Sunday, December 5, 2010

MHIO Announces Plans

The Missouri Health Information Organization (MHIO) a new public-private partnership is slated to receive $13.8 million in federal funds over the next four years to support and develop a statewide HIE. The state HIO plans to implement technical services in 2011 and make services available to providers throughout the state.

Missouri is going to develop an HIE with qualified organizations to provide the core infrastructure and services to providers. These organizations may be a variety of organizations or networks that have relationships with or provide services to providers and may be but are not limited to provider networks, regional HIOs, rural health centers, laboratories, pharmacies, private, non-provider networks, the Medicaid network (Mo HealthNet) or Missouri State Employee Health Plans.

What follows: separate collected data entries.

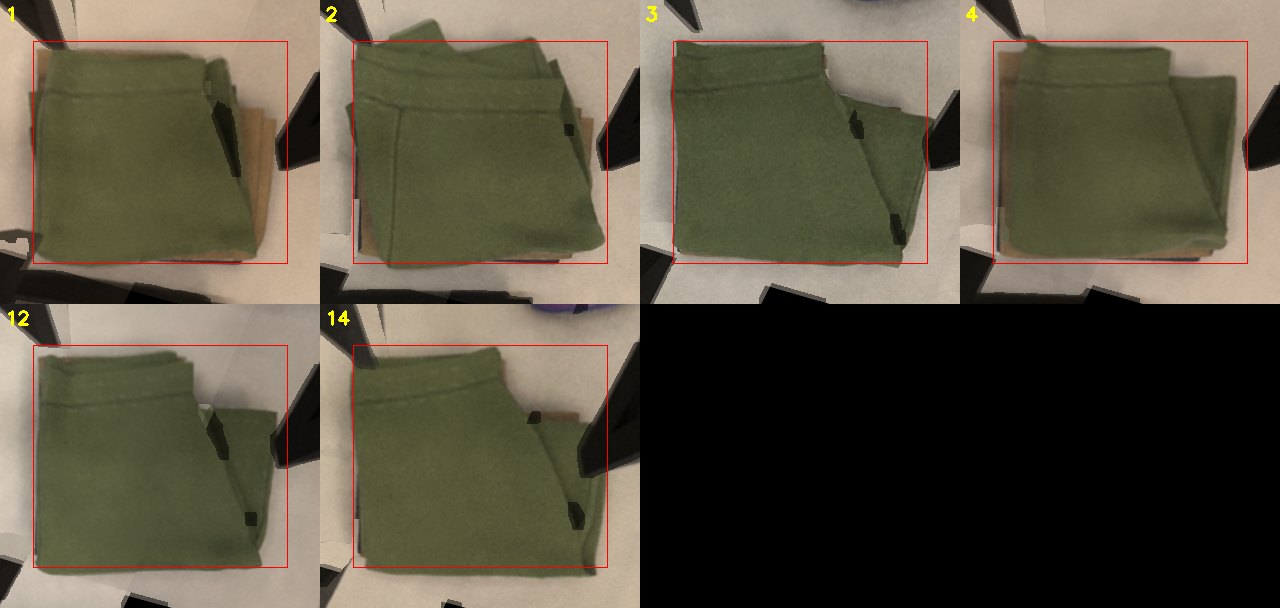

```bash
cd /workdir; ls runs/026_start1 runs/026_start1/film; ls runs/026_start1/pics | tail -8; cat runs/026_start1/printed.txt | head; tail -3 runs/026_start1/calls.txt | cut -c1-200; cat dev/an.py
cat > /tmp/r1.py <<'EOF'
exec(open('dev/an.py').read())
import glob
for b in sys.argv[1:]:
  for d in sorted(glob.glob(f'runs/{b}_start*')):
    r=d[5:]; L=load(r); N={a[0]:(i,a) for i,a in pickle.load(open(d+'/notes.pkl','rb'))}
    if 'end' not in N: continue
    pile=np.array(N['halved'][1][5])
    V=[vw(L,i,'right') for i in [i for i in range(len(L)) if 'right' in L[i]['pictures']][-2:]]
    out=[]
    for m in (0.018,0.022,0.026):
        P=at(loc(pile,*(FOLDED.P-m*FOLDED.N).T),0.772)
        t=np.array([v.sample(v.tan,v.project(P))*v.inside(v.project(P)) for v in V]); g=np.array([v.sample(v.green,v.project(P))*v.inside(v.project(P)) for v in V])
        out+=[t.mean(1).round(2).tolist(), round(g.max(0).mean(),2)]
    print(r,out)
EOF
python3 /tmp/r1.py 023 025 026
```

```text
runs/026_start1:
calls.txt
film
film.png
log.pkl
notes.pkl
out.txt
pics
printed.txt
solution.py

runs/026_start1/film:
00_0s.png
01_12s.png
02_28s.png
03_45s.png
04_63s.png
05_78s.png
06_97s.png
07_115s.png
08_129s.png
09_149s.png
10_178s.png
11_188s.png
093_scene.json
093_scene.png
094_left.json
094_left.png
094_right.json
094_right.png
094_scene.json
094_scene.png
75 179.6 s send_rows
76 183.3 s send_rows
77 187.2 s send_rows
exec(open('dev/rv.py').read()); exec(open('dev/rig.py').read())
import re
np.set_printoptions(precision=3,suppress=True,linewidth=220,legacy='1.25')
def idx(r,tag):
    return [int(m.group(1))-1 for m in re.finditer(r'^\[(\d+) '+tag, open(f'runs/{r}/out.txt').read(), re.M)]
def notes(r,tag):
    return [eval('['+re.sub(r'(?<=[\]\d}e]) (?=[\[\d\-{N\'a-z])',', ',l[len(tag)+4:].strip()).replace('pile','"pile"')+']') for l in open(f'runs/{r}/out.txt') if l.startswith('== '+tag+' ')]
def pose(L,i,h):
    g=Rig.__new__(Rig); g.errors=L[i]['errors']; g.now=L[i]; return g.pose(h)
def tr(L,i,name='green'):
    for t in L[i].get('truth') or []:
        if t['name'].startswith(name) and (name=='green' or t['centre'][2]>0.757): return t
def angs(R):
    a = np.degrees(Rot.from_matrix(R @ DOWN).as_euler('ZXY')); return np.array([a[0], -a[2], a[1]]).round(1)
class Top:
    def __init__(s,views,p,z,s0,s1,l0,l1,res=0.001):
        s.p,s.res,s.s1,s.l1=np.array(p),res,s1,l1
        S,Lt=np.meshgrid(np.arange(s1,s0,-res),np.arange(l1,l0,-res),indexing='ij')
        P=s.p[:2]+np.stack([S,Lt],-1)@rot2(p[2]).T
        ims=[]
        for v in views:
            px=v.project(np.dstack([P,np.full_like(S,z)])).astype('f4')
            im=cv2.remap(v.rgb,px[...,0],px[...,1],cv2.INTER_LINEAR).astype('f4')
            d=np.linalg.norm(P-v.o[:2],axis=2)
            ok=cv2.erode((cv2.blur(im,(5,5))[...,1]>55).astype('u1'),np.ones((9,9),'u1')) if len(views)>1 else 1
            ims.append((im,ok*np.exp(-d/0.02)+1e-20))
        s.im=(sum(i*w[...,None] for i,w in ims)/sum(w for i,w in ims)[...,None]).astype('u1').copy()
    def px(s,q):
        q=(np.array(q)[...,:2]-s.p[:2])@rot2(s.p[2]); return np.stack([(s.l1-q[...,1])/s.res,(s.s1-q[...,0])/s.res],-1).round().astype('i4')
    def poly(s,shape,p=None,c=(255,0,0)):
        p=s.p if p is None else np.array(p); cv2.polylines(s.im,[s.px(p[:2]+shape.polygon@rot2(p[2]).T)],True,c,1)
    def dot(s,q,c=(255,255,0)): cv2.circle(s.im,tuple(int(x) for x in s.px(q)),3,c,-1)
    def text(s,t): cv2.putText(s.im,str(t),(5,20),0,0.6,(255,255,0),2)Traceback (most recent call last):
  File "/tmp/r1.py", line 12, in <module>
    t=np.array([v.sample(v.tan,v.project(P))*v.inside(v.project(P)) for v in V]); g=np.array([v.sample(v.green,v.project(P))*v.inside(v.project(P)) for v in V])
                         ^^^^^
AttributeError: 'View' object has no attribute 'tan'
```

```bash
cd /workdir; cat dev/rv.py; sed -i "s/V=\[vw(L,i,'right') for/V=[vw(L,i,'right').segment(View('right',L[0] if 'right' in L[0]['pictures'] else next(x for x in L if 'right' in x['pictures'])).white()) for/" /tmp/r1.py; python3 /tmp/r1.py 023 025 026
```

To implement the HIE, a phased rollout approach will be used:
• Phase 1 is designed to meet ONC requirements and implement technologies needed to support sustainable HIE across the state by June 2011
• Phase 2 is to leverage the technologies and expand them to meet key use cases to support anticipated meaningful use requirements by October 2012
• Phase 3 will use future technologies to support use cases to promote sustainability and meet market demands by 2012 and provide for future demands

An RFP for technical services was released on November 12th for vendors to partner with the MHIO to design, implement, and operate the statewide HIE platform. The MHIO is going to select the vendor to help provide the HIE throughout the state and NHIN.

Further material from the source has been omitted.